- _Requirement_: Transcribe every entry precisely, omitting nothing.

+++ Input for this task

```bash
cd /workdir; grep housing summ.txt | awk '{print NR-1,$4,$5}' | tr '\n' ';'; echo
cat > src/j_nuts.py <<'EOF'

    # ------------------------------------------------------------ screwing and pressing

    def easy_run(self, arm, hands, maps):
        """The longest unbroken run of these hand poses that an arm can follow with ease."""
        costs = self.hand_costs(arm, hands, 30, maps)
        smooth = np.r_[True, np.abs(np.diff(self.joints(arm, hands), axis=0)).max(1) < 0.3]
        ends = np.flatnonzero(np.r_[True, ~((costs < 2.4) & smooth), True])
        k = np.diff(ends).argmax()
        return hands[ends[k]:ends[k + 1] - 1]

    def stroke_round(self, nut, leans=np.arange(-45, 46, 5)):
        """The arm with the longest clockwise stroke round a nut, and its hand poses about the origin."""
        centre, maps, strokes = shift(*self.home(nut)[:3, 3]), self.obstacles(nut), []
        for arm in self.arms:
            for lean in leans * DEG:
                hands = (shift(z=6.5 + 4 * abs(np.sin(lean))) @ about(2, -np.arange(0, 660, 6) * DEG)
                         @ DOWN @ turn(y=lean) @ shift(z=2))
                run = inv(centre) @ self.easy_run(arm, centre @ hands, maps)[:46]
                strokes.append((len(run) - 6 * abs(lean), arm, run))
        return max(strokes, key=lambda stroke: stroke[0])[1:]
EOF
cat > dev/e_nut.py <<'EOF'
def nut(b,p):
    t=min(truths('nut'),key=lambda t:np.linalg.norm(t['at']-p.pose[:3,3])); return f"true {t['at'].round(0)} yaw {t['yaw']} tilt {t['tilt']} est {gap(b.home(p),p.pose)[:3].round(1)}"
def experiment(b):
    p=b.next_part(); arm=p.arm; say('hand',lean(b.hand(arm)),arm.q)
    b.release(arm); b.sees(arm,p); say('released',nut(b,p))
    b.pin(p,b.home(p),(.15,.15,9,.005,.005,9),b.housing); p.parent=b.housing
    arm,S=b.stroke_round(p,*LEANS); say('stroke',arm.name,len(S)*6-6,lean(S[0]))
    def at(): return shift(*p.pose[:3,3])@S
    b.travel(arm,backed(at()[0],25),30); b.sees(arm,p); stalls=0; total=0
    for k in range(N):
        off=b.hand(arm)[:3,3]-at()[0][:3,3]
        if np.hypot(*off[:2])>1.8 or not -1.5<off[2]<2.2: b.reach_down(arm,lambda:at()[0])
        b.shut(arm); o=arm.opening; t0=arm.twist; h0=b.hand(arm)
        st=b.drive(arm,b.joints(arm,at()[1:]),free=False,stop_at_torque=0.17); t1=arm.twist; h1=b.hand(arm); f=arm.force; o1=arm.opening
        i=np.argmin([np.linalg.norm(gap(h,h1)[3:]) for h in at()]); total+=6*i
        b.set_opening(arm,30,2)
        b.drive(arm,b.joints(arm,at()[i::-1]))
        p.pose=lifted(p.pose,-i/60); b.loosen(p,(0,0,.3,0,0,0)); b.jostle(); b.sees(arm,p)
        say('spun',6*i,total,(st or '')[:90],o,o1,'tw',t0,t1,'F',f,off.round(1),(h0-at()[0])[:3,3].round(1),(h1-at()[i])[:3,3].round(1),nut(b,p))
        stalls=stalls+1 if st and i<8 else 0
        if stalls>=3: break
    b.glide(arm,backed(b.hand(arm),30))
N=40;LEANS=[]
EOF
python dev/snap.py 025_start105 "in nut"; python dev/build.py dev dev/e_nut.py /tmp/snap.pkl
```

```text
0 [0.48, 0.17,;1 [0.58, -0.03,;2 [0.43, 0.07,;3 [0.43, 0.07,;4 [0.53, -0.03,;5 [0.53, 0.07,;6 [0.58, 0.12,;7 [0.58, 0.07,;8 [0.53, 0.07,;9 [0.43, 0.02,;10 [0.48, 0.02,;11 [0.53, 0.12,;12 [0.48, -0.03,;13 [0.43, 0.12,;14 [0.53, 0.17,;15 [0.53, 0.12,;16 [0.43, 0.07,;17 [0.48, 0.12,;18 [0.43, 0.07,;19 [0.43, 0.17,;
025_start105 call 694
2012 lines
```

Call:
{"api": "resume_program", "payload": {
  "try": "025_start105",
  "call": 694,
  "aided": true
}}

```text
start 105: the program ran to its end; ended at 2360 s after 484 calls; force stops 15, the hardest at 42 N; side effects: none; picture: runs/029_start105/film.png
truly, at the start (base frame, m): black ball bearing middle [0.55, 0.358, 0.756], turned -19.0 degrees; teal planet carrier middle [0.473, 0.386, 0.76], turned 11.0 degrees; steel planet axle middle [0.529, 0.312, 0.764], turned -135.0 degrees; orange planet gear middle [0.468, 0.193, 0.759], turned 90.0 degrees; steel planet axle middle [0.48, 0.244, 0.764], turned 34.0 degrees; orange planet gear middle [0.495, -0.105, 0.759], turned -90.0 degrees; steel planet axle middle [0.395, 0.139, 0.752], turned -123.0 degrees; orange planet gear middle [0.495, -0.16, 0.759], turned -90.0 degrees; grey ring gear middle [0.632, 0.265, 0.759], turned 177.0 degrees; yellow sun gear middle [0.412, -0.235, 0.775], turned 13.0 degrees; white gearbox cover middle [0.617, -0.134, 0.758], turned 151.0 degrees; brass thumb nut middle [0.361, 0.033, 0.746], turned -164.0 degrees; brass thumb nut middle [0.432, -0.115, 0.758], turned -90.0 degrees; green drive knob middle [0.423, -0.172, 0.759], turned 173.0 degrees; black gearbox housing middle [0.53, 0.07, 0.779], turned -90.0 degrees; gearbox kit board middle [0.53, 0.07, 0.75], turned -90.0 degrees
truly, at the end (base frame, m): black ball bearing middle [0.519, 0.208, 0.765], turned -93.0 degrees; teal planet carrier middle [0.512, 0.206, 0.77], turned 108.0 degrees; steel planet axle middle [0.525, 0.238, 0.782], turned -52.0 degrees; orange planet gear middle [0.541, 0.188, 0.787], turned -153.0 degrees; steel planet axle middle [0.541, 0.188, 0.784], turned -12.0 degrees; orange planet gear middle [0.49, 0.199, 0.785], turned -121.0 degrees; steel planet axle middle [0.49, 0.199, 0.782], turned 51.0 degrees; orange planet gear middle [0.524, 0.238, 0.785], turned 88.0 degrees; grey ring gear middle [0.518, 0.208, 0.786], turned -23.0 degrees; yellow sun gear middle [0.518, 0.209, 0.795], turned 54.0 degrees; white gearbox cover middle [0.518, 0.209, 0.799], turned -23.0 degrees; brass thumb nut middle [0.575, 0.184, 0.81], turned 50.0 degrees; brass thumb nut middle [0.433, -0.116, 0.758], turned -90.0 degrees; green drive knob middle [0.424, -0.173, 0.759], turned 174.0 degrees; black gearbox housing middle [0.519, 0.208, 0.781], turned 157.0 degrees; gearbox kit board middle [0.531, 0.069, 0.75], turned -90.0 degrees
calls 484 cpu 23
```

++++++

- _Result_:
```bash
cd /workdir; grep housing summ.txt | awk '{print NR-1,$4,$5}' | tr '\n' ';'; echo
cat > src/j_nuts.py <<'EOF'

    # ------------------------------------------------------------ screwing and pressing

    def easy_run(self, arm, hands, maps):
        """The longest unbroken run of these hand poses that an arm can follow with ease."""
        costs = self.hand_costs(arm, hands, 30, maps)
        smooth = np.r_[True, np.abs(np.diff(self.joints(arm, hands), axis=0)).max(1) < 0.3]
        ends = np.flatnonzero(np.r_[True, ~((costs < 2.4) & smooth), True])
        k = np.diff(ends).argmax()
        return hands[ends[k]:ends[k + 1] - 1]

    def stroke_round(self, nut, leans=np.arange(-45, 46, 5)):
        """The arm with the longest clockwise stroke round a nut, and its hand poses about the origin."""
        centre, maps, strokes = shift(*self.home(nut)[:3, 3]), self.obstacles(nut), []
        for arm in self.arms:
            for lean in leans * DEG:
                hands = (shift(z=6.5 + 4 * abs(np.sin(lean))) @ about(2, -np.arange(0, 660, 6) * DEG)
                         @ DOWN @ turn(y=lean) @ shift(z=2))
                run = inv(centre) @ self.easy_run(arm, centre @ hands, maps)[:46]
                strokes.append((len(run) - 6 * abs(lean), arm, run))
        return max(strokes, key=lambda stroke: stroke[0])[1:]
EOF
cat > dev/e_nut.py <<'EOF'
def nut(b,p):
    t=min(truths('nut'),key=lambda t:np.linalg.norm(t['at']-p.pose[:3,3])); return f"true {t['at'].round(0)} yaw {t['yaw']} tilt {t['tilt']} est {gap(b.home(p),p.pose)[:3].round(1)}"
def experiment(b):
    p=b.next_part(); arm=p.arm; say('hand',lean(b.hand(arm)),arm.q)
    b.release(arm); b.sees(arm,p); say('released',nut(b,p))
    b.pin(p,b.home(p),(.15,.15,9,.005,.005,9),b.housing); p.parent=b.housing
    arm,S=b.stroke_round(p,*LEANS); say('stroke',arm.name,len(S)*6-6,lean(S[0]))
    def at(): return shift(*p.pose[:3,3])@S
    b.travel(arm,backed(at()[0],25),30); b.sees(arm,p); stalls=0; total=0
    for k in range(N):
        off=b.hand(arm)[:3,3]-at()[0][:3,3]
        if np.hypot(*off[:2])>1.8 or not -1.5<off[2]<2.2: b.reach_down(arm,lambda:at()[0])
        b.shut(arm); o=arm.opening; t0=arm.twist; h0=b.hand(arm)
        st=b.drive(arm,b.joints(arm,at()[1:]),free=False,stop_at_torque=0.17); t1=arm.twist; h1=b.hand(arm); f=arm.force; o1=arm.opening
        i=np.argmin([np.linalg.norm(gap(h,h1)[3:]) for h in at()]); total+=6*i
        b.set_opening(arm,30,2)
        b.drive(arm,b.joints(arm,at()[i::-1]))
        p.pose=lifted(p.pose,-i/60); b.loosen(p,(0,0,.3,0,0,0)); b.jostle(); b.sees(arm,p)
        say('spun',6*i,total,(st or '')[:90],o,o1,'tw',t0,t1,'F',f,off.round(1),(h0-at()[0])[:3,3].round(1),(h1-at()[i])[:3,3].round(1),nut(b,p))
        stalls=stalls+1 if st and i<8 else 0
        if stalls>=3: break
    b.glide(arm,backed(b.hand(arm),30))
N=40;LEANS=[]
EOF
python dev/snap.py 025_start105 "in nut"; python dev/build.py dev dev/e_nut.py /tmp/snap.pkl
```

```text
0 [0.48, 0.17,;1 [0.58, -0.03,;2 [0.43, 0.07,;3 [0.43, 0.07,;4 [0.53, -0.03,;5 [0.53, 0.07,;6 [0.58, 0.12,;7 [0.58, 0.07,;8 [0.53, 0.07,;9 [0.43, 0.02,;10 [0.48, 0.02,;11 [0.53, 0.12,;12 [0.48, -0.03,;13 [0.43, 0.12,;14 [0.53, 0.17,;15 [0.53, 0.12,;16 [0.43, 0.07,;17 [0.48, 0.12,;18 [0.43, 0.07,;19 [0.43, 0.17,;
025_start105 call 694
2012 lines
```

Call:
{"api": "resume_program", "payload": {
  "try": "025_start105",
  "call": 694,
  "aided": true
}}

```text
start 105: the program ran to its end; ended at 2360 s after 484 calls; force stops 15, the hardest at 42 N; side effects: none; picture: runs/029_start105/film.png
truly, at the start (base frame, m): black ball bearing middle [0.55, 0.358, 0.756], turned -19.0 degrees; teal planet carrier middle [0.473, 0.386, 0.76], turned 11.0 degrees; steel planet axle middle [0.529, 0.312, 0.764], turned -135.0 degrees; orange planet gear middle [0.468, 0.193, 0.759], turned 90.0 degrees; steel planet axle middle [0.48, 0.244, 0.764], turned 34.0 degrees; orange planet gear middle [0.495, -0.105, 0.759], turned -90.0 degrees; steel planet axle middle [0.395, 0.139, 0.752], turned -123.0 degrees; orange planet gear middle [0.495, -0.16, 0.759], turned -90.0 degrees; grey ring gear middle [0.632, 0.265, 0.759], turned 177.0 degrees; yellow sun gear middle [0.412, -0.235, 0.775], turned 13.0 degrees; white gearbox cover middle [0.617, -0.134, 0.758], turned 151.0 degrees; brass thumb nut middle [0.361, 0.033, 0.746], turned -164.0 degrees; brass thumb nut middle [0.432, -0.115, 0.758], turned -90.0 degrees; green drive knob middle [0.423, -0.172, 0.759], turned 173.0 degrees; black gearbox housing middle [0.53, 0.07, 0.779], turned -90.0 degrees; gearbox kit board middle [0.53, 0.07, 0.75], turned -90.0 degrees
truly, at the end (base frame, m): black ball bearing middle [0.519, 0.208, 0.765], turned -93.0 degrees; teal planet carrier middle [0.512, 0.206, 0.77], turned 108.0 degrees; steel planet axle middle [0.525, 0.238, 0.782], turned -52.0 degrees; orange planet gear middle [0.541, 0.188, 0.787], turned -153.0 degrees; steel planet axle middle [0.541, 0.188, 0.784], turned -12.0 degrees; orange planet gear middle [0.49, 0.199, 0.785], turned -121.0 degrees; steel planet axle middle [0.49, 0.199, 0.782], turned 51.0 degrees; orange planet gear middle [0.524, 0.238, 0.785], turned 88.0 degrees; grey ring gear middle [0.518, 0.208, 0.786], turned -23.0 degrees; yellow sun gear middle [0.518, 0.209, 0.795], turned 54.0 degrees; white gearbox cover middle [0.518, 0.209, 0.799], turned -23.0 degrees; brass thumb nut middle [0.575, 0.184, 0.81], turned 50.0 degrees; brass thumb nut middle [0.433, -0.116, 0.758], turned -90.0 degrees; green drive knob middle [0.424, -0.173, 0.759], turned 174.0 degrees; black gearbox housing middle [0.519, 0.208, 0.781], turned 157.0 degrees; gearbox kit board middle [0.531, 0.069, 0.75], turned -90.0 degrees
calls 484 cpu 23
```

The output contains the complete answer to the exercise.